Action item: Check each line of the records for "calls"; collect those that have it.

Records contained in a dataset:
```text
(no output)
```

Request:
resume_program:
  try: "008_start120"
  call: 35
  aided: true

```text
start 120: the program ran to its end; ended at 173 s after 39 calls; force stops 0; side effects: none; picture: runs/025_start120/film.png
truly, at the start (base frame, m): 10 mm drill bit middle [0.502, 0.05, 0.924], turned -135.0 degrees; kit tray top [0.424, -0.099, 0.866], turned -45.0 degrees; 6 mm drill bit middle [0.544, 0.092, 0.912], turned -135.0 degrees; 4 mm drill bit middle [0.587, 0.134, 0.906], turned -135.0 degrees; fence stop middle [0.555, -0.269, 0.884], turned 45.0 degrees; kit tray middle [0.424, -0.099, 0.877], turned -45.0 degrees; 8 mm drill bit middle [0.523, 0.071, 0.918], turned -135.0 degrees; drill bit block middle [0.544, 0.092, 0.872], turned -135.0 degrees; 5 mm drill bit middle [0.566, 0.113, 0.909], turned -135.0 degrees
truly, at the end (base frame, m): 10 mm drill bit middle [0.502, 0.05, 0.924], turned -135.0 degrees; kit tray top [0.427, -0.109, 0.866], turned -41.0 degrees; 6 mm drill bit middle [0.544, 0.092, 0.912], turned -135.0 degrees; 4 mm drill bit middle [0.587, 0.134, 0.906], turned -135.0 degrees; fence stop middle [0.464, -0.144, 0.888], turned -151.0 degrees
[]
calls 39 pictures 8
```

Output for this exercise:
start 120: the program ran to its end; ended at 173 s after 39 calls; force stops 0; side effects: none; picture: runs/025_start120/film.png
calls 39 pictures 8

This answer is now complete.